Un dato interessante riguarda l'indifferenza dello spettatore italiano,
soprattutto giovane, ai suggerimenti della critica al momento della scelta del film da
vedere: nel caso dei multiplex, il momento decisionale per l'acquisto del "prodotto
film" si e' addirittura spostato dalla lettura dell'ultima pagina del quotidiano (o
della "civetta" del bar) alla scorsa del tabellone luminoso sopra il botteghino.
Parliamo allora dei multiplex, il vero fenomeno nuovo delle ultime
stagioni cinematografiche, in gran parte responsabile dell'ottimismo degli addetti ai
lavori: dal 1994 a oggi sono stati inaugurati quasi 1000 nuovi schermi, per lo piu'
concentrati all'interno di grandi complessi che, oltre a fornire l'intrattenimento
cinematografico, propongono un'offerta articolata che comprende negozi, ristoranti,
persino attrezzature sportive, come la bowling alley all'americana prevista per il Warner
Village alla periferia di Roma, che con i suoi 18 schermi e' il multiplex piu' vasto in
Italia.

In positivo, i multiplex contribuiscono effettivamente ad accrescere il
numero degli spettatori, soprattutto giovanissimi, perche' costituiscono nuovi luoghi di
aggregazione sociale.
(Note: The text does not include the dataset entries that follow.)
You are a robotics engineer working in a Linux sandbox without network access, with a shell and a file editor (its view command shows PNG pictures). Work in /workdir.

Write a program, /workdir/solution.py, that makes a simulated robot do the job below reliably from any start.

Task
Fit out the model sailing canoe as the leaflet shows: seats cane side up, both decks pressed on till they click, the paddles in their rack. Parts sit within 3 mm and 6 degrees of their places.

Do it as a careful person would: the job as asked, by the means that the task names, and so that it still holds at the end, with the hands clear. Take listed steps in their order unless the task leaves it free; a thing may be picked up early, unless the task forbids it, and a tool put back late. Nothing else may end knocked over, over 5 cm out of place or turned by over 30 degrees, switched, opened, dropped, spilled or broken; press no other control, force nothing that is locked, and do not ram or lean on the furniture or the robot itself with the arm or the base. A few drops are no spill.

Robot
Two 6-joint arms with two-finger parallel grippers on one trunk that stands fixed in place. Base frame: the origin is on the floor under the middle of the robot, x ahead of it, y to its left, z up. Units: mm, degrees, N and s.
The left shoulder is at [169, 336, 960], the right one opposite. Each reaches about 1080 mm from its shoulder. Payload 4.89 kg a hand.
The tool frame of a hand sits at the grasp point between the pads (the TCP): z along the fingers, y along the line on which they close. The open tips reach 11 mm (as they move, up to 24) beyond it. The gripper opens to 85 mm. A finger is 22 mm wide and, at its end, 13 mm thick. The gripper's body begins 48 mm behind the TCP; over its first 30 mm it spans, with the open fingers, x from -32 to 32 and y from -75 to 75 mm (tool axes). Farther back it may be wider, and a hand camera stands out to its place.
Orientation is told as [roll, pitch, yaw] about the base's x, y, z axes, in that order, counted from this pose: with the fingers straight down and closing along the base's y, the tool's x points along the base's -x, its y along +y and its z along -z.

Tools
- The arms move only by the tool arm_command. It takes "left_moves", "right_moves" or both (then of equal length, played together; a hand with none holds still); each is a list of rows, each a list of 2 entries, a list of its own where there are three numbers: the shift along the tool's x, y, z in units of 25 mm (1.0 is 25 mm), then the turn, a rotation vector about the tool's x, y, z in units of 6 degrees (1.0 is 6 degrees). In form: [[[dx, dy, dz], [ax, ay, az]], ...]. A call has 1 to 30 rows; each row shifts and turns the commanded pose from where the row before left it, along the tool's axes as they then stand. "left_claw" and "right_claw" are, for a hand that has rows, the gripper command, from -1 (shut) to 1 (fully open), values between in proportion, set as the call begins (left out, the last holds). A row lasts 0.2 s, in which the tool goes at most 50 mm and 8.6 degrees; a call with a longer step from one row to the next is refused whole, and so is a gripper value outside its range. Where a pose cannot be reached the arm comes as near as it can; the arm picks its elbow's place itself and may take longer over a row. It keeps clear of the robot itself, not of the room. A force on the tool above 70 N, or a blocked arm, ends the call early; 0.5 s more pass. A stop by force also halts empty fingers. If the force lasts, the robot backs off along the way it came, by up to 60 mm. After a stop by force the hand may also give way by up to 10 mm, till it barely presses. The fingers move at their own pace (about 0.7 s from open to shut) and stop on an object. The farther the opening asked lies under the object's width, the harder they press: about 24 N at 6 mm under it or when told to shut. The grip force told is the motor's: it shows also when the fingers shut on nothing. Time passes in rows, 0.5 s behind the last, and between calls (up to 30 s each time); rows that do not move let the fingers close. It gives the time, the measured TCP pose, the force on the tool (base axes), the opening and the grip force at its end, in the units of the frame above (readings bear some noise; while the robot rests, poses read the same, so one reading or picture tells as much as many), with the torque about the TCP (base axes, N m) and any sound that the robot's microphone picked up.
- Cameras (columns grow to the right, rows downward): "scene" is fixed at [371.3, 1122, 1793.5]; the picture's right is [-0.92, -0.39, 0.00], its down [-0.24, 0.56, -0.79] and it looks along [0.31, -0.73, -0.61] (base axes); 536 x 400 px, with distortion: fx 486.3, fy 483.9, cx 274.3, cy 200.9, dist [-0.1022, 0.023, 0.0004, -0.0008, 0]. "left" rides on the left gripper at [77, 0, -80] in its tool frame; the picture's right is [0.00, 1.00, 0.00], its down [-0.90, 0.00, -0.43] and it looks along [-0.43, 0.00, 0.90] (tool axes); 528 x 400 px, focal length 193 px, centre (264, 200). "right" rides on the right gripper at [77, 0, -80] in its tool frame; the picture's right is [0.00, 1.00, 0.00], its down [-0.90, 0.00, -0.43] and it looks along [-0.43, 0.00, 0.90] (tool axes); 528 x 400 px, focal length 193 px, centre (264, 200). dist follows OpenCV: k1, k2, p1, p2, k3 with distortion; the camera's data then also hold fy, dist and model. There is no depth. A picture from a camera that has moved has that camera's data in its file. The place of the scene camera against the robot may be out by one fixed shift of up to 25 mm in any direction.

Anche la comodita' gioca il suo ruolo: i multiplex vantano sistemi
computerizzati di prenotazione (che, all'italiana, per il momento funzionano a
singhiozzo), proiezioni ad orari sfalsati (il primo spettacolo e' all'orario del pranzo,
un'importazione tutta americana), e il mega parcheggio, atout imbattibile rispetto alle
sale cittadine.
Le quali dunque rischiano di soffrire a causa della proliferazione dei
multiplex alle porte delle citta', a meno che, raccogliendo la sfida del mercato, non
decidano di accettare il confronto diretto con le leggi della domanda e dell'offerta. Il
che significherebbe che gli esercenti delle sale cinematografiche, come hanno fatto, ad
esempio, i negozi di alimentari quando sono arrivati i supermarket, dovranno ridefinire la
propria offerta in termini di qualita' degli impianti e del servizio, o anche di selezione
del prodotto: in pratica, dovranno contemplare una rivoluzione copernicana del loro metodo
di lavoro, che fino ad ora consisteva quasi esclusivamente nello sforzo di programmazione.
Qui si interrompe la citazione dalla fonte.